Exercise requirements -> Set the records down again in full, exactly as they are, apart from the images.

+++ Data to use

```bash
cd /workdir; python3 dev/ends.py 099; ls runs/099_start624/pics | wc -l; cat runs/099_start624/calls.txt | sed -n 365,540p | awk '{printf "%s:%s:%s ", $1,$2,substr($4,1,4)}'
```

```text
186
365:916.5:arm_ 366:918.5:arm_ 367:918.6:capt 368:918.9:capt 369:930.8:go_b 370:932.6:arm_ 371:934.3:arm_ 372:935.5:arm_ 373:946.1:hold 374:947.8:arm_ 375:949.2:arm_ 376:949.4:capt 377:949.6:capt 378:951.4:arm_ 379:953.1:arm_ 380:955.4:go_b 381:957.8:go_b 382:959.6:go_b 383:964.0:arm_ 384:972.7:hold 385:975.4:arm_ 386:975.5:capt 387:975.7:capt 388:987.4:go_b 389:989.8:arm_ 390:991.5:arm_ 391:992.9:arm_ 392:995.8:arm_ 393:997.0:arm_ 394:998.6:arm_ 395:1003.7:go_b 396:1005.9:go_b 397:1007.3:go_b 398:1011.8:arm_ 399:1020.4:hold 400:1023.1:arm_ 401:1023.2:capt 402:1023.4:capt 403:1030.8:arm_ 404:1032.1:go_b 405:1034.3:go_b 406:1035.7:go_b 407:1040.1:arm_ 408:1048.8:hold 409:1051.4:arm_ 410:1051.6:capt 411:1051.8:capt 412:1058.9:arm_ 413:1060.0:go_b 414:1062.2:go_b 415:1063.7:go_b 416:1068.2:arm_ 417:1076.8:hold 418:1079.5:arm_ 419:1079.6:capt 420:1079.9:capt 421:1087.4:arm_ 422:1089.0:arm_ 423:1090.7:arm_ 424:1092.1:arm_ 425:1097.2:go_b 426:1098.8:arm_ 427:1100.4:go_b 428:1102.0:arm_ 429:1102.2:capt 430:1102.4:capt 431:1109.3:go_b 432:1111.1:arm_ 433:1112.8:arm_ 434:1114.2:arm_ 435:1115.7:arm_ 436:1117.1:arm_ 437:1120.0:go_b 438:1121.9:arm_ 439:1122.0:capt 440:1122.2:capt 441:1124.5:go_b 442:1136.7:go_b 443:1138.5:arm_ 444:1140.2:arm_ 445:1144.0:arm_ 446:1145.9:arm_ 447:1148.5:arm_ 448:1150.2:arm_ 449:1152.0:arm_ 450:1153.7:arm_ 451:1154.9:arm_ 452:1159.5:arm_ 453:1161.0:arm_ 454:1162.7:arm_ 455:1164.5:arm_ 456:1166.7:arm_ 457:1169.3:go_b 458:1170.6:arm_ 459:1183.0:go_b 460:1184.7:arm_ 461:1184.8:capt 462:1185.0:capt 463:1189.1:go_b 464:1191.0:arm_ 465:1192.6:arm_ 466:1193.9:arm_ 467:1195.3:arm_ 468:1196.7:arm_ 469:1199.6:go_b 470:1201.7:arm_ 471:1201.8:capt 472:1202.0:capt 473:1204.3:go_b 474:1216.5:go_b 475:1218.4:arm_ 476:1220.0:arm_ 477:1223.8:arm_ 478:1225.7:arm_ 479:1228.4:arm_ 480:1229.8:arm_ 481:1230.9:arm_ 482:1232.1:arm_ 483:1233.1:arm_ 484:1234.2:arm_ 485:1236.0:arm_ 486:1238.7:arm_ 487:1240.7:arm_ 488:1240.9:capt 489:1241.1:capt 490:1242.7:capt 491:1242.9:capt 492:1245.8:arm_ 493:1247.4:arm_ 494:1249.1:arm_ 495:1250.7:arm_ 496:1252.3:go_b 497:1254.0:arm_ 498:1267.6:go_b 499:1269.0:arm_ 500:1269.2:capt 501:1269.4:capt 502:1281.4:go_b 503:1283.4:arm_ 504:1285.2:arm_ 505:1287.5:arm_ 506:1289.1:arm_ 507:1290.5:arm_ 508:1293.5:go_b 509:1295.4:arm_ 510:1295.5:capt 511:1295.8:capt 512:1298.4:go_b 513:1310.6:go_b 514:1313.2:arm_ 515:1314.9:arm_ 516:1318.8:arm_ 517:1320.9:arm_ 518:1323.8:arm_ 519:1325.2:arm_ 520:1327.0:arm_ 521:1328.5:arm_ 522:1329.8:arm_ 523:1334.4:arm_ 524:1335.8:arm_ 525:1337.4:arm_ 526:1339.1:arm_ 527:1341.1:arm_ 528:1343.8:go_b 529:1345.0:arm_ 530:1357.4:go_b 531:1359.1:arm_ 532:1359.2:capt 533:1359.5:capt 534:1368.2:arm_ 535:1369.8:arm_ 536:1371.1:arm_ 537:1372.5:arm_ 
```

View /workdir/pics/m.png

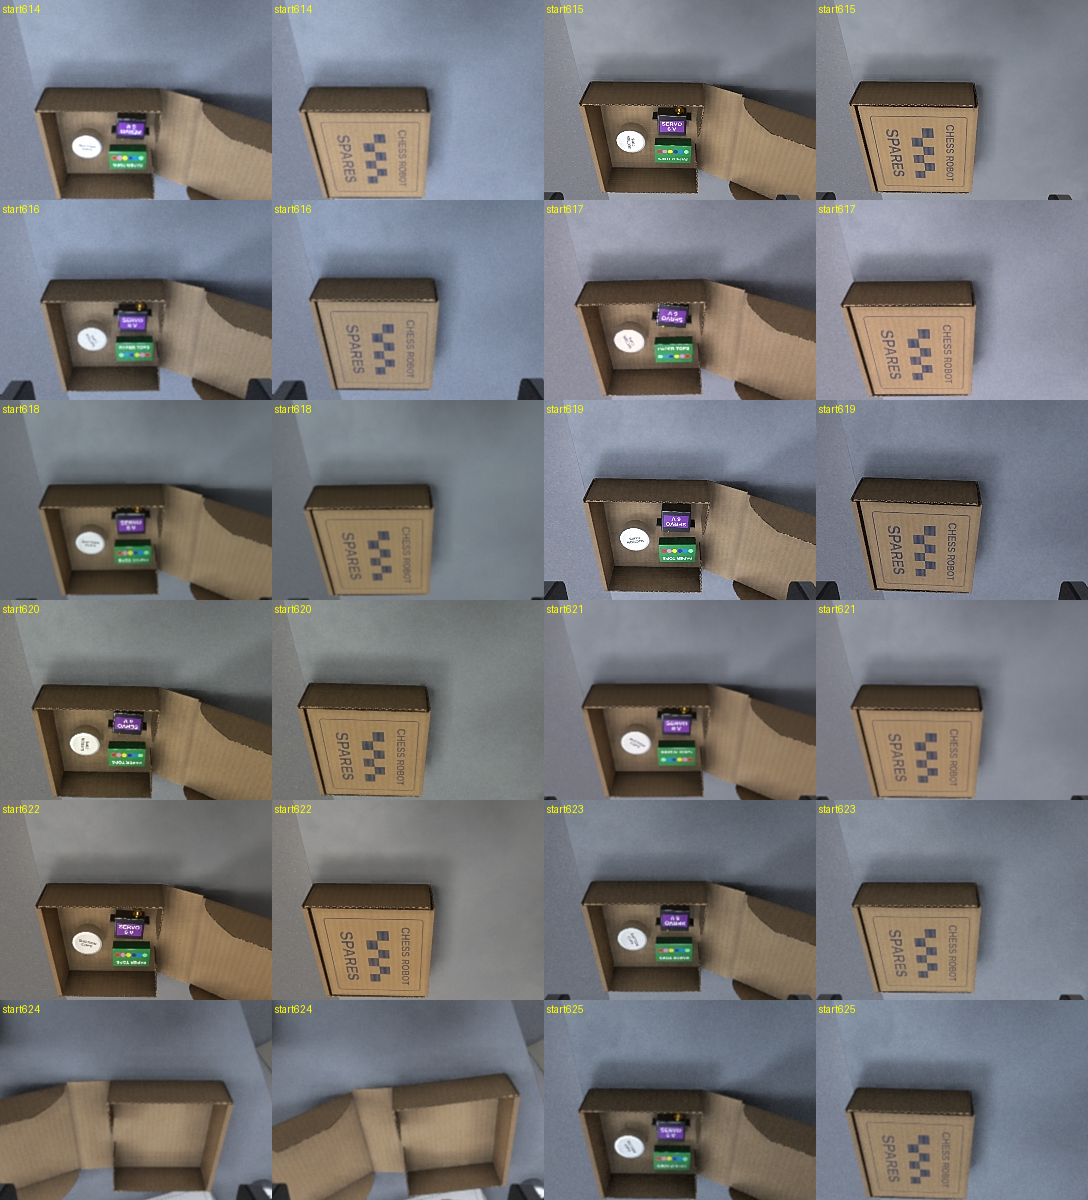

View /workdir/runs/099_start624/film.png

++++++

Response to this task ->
```bash
cd /workdir; python3 dev/ends.py 099; ls runs/099_start624/pics | wc -l; cat runs/099_start624/calls.txt | sed -n 365,540p | awk '{printf "%s:%s:%s ", $1,$2,substr($4,1,4)}'
```

```text
186
365:916.5:arm_ 366:918.5:arm_ 367:918.6:capt 368:918.9:capt 369:930.8:go_b 370:932.6:arm_ 371:934.3:arm_ 372:935.5:arm_ 373:946.1:hold 374:947.8:arm_ 375:949.2:arm_ 376:949.4:capt 377:949.6:capt 378:951.4:arm_ 379:953.1:arm_ 380:955.4:go_b 381:957.8:go_b 382:959.6:go_b 383:964.0:arm_ 384:972.7:hold 385:975.4:arm_ 386:975.5:capt 387:975.7:capt 388:987.4:go_b 389:989.8:arm_ 390:991.5:arm_ 391:992.9:arm_ 392:995.8:arm_ 393:997.0:arm_ 394:998.6:arm_ 395:1003.7:go_b 396:1005.9:go_b 397:1007.3:go_b 398:1011.8:arm_ 399:1020.4:hold 400:1023.1:arm_ 401:1023.2:capt 402:1023.4:capt 403:1030.8:arm_ 404:1032.1:go_b 405:1034.3:go_b 406:1035.7:go_b 407:1040.1:arm_ 408:1048.8:hold 409:1051.4:arm_ 410:1051.6:capt 411:1051.8:capt 412:1058.9:arm_ 413:1060.0:go_b 414:1062.2:go_b 415:1063.7:go_b 416:1068.2:arm_ 417:1076.8:hold 418:1079.5:arm_ 419:1079.6:capt 420:1079.9:capt 421:1087.4:arm_ 422:1089.0:arm_ 423:1090.7:arm_ 424:1092.1:arm_ 425:1097.2:go_b 426:1098.8:arm_ 427:1100.4:go_b 428:1102.0:arm_ 429:1102.2:capt 430:1102.4:capt 431:1109.3:go_b 432:1111.1:arm_ 433:1112.8:arm_ 434:1114.2:arm_ 435:1115.7:arm_ 436:1117.1:arm_ 437:1120.0:go_b 438:1121.9:arm_ 439:1122.0:capt 440:1122.2:capt 441:1124.5:go_b 442:1136.7:go_b 443:1138.5:arm_ 444:1140.2:arm_ 445:1144.0:arm_ 446:1145.9:arm_ 447:1148.5:arm_ 448:1150.2:arm_ 449:1152.0:arm_ 450:1153.7:arm_ 451:1154.9:arm_ 452:1159.5:arm_ 453:1161.0:arm_ 454:1162.7:arm_ 455:1164.5:arm_ 456:1166.7:arm_ 457:1169.3:go_b 458:1170.6:arm_ 459:1183.0:go_b 460:1184.7:arm_ 461:1184.8:capt 462:1185.0:capt 463:1189.1:go_b 464:1191.0:arm_ 465:1192.6:arm_ 466:1193.9:arm_ 467:1195.3:arm_ 468:1196.7:arm_ 469:1199.6:go_b 470:1201.7:arm_ 471:1201.8:capt 472:1202.0:capt 473:1204.3:go_b 474:1216.5:go_b 475:1218.4:arm_ 476:1220.0:arm_ 477:1223.8:arm_ 478:1225.7:arm_ 479:1228.4:arm_ 480:1229.8:arm_ 481:1230.9:arm_ 482:1232.1:arm_ 483:1233.1:arm_ 484:1234.2:arm_ 485:1236.0:arm_ 486:1238.7:arm_ 487:1240.7:arm_ 488:1240.9:capt 489:1241.1:capt 490:1242.7:capt 491:1242.9:capt 492:1245.8:arm_ 493:1247.4:arm_ 494:1249.1:arm_ 495:1250.7:arm_ 496:1252.3:go_b 497:1254.0:arm_ 498:1267.6:go_b 499:1269.0:arm_ 500:1269.2:capt 501:1269.4:capt 502:1281.4:go_b 503:1283.4:arm_ 504:1285.2:arm_ 505:1287.5:arm_ 506:1289.1:arm_ 507:1290.5:arm_ 508:1293.5:go_b 509:1295.4:arm_ 510:1295.5:capt 511:1295.8:capt 512:1298.4:go_b 513:1310.6:go_b 514:1313.2:arm_ 515:1314.9:arm_ 516:1318.8:arm_ 517:1320.9:arm_ 518:1323.8:arm_ 519:1325.2:arm_ 520:1327.0:arm_ 521:1328.5:arm_ 522:1329.8:arm_ 523:1334.4:arm_ 524:1335.8:arm_ 525:1337.4:arm_ 526:1339.1:arm_ 527:1341.1:arm_ 528:1343.8:go_b 529:1345.0:arm_ 530:1357.4:go_b 531:1359.1:arm_ 532:1359.2:capt 533:1359.5:capt 534:1368.2:arm_ 535:1369.8:arm_ 536:1371.1:arm_ 537:1372.5:arm_ 
```

View /workdir/pics/m.png


View /workdir/runs/099_start624/film.png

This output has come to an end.